Thursday, September 8, 2022

The Pineapple Thief: Your Wilderness (released 12 August 2016)

01 In Exile (5:10)
02 No Man's Land (4:17)
03 Tear You Up (4:51)
04 That Shore (4:52)
05 Take Your Shot (4:33)
06 Fend for Yourself (3:43)
07 The Final Thing on My 
Mind (9:53)
08 Where We Stood (3:45)


























The Pineapple Thief are a British progressive rock band, started by Bruce Soord
in 1999 in Somerset, England. Soord states that he and his girlfriend (now wife) were watching an American indie film called ‘Eve’s Bayou’, and there was a scene wherein a girl steals a pineapple. Someone shouts out “I can see you, pineapple thief!”, and (admittedly after a few too many glasses of cheap wine) Soord decided to name his project The Pineapple Thief. 10 increasingly successful albums later, the band released ‘Your Wilderness’ in 2016. The album features guest musicians including Gavin Harrison (Porcupine Tree, King Crimson), John Helliwell (Supertramp), and Geoffrey Richardson (Caravan).

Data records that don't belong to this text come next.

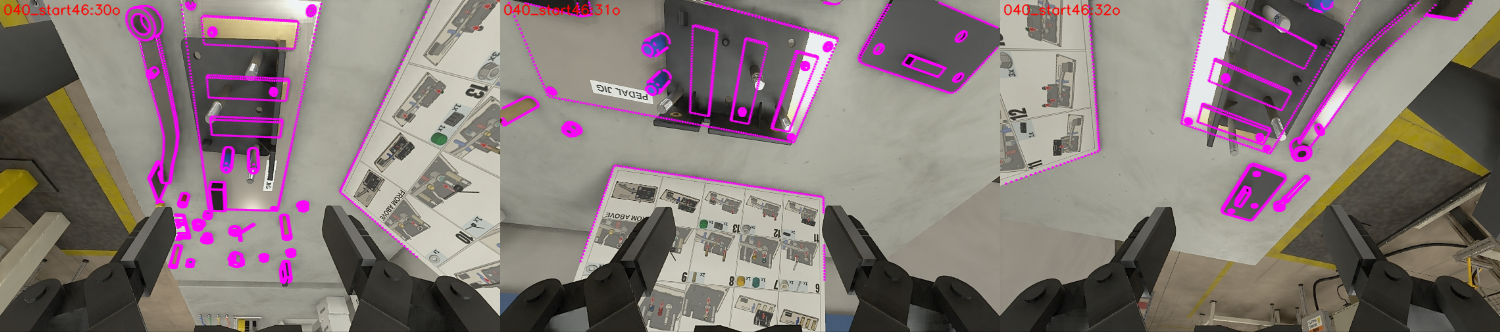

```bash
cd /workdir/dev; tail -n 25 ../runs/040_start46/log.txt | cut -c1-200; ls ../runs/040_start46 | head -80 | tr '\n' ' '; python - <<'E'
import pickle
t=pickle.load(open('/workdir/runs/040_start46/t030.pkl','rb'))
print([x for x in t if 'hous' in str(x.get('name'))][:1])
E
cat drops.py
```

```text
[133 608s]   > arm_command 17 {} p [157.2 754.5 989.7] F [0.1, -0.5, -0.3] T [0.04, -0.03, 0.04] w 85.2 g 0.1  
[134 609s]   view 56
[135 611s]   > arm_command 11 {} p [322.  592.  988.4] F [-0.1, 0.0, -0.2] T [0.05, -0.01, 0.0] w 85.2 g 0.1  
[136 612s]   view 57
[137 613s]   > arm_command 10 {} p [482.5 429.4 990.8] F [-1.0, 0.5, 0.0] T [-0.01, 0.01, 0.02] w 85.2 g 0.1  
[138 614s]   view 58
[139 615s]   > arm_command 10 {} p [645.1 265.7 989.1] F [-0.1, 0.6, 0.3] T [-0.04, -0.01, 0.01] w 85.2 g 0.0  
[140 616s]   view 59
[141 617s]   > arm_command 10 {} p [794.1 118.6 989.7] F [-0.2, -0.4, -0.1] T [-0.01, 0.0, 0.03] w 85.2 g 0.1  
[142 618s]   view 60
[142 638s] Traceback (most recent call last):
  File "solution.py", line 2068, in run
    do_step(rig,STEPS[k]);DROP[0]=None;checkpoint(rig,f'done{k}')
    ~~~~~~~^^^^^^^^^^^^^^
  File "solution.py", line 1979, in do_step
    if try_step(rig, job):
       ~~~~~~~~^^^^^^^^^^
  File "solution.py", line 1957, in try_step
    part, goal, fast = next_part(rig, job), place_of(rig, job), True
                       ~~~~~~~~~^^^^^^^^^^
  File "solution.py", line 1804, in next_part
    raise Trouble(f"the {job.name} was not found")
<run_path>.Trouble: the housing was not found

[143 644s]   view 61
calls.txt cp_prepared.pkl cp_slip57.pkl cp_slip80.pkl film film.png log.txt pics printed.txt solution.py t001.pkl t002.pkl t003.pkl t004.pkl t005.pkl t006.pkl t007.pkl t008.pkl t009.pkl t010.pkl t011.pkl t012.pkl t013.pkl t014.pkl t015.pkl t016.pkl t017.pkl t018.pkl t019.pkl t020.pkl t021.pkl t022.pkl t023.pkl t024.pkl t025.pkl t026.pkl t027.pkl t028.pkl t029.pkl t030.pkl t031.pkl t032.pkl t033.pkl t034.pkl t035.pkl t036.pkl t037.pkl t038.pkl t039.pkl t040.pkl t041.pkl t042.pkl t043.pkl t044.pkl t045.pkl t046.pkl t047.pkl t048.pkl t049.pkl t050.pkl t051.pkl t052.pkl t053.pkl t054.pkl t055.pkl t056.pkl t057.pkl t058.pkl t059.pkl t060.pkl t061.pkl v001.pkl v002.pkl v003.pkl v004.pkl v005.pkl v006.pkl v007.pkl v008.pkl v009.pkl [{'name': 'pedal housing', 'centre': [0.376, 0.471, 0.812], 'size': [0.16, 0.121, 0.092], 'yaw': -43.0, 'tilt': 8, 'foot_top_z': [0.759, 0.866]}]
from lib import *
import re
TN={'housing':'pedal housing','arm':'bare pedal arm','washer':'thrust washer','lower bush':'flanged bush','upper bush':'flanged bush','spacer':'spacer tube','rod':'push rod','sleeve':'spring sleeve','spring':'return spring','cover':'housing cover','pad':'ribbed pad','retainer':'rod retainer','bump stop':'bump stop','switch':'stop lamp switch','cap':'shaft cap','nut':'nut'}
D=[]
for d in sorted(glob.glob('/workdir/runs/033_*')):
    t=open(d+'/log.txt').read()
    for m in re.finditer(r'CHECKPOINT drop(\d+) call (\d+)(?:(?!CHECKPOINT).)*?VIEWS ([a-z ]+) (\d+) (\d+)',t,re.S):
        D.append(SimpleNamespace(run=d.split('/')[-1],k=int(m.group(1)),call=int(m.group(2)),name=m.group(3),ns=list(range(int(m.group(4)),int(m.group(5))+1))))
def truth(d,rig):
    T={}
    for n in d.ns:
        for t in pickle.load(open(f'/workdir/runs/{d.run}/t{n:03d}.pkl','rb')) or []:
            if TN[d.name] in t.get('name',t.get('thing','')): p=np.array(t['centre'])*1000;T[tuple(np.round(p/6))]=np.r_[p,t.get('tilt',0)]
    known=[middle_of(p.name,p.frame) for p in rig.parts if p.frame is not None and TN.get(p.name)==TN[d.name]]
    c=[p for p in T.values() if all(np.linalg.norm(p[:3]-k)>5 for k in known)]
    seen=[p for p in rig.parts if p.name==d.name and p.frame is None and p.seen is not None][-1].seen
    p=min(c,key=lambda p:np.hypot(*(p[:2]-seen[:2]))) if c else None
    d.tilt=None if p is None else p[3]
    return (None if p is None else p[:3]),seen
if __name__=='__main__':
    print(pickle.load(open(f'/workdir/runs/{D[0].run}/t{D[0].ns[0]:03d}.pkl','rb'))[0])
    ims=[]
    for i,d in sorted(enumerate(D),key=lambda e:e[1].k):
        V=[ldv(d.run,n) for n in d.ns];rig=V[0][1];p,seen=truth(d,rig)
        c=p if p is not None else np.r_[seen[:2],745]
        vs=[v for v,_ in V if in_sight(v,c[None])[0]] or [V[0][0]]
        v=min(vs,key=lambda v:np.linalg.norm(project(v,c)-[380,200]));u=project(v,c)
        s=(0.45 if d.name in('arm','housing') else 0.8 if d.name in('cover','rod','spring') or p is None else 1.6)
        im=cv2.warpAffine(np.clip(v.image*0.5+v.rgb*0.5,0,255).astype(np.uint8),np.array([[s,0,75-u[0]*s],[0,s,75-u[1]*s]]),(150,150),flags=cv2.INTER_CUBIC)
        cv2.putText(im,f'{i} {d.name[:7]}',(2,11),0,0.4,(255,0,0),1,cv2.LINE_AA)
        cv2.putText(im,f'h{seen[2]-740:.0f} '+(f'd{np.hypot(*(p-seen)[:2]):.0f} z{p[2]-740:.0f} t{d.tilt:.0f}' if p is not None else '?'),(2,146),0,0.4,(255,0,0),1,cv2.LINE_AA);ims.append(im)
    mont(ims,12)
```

The music of Your Wilderness carries the themes of isolation in a vast, empty space from its slow-build opener “In Exile” all the way to its pensive closer “Where We Stood”. There are some heavy moments throughout, including a galloping riff in the middle of “Tear You Up”, but on the whole Your Wilderness is a hushed and brooding – but excellent – affair from the Pineapple Thief. The echoey “That Shore” sums up the ethos of the record with its sparse piano notes and Soord’s lamentations: “Your face is leaving me.”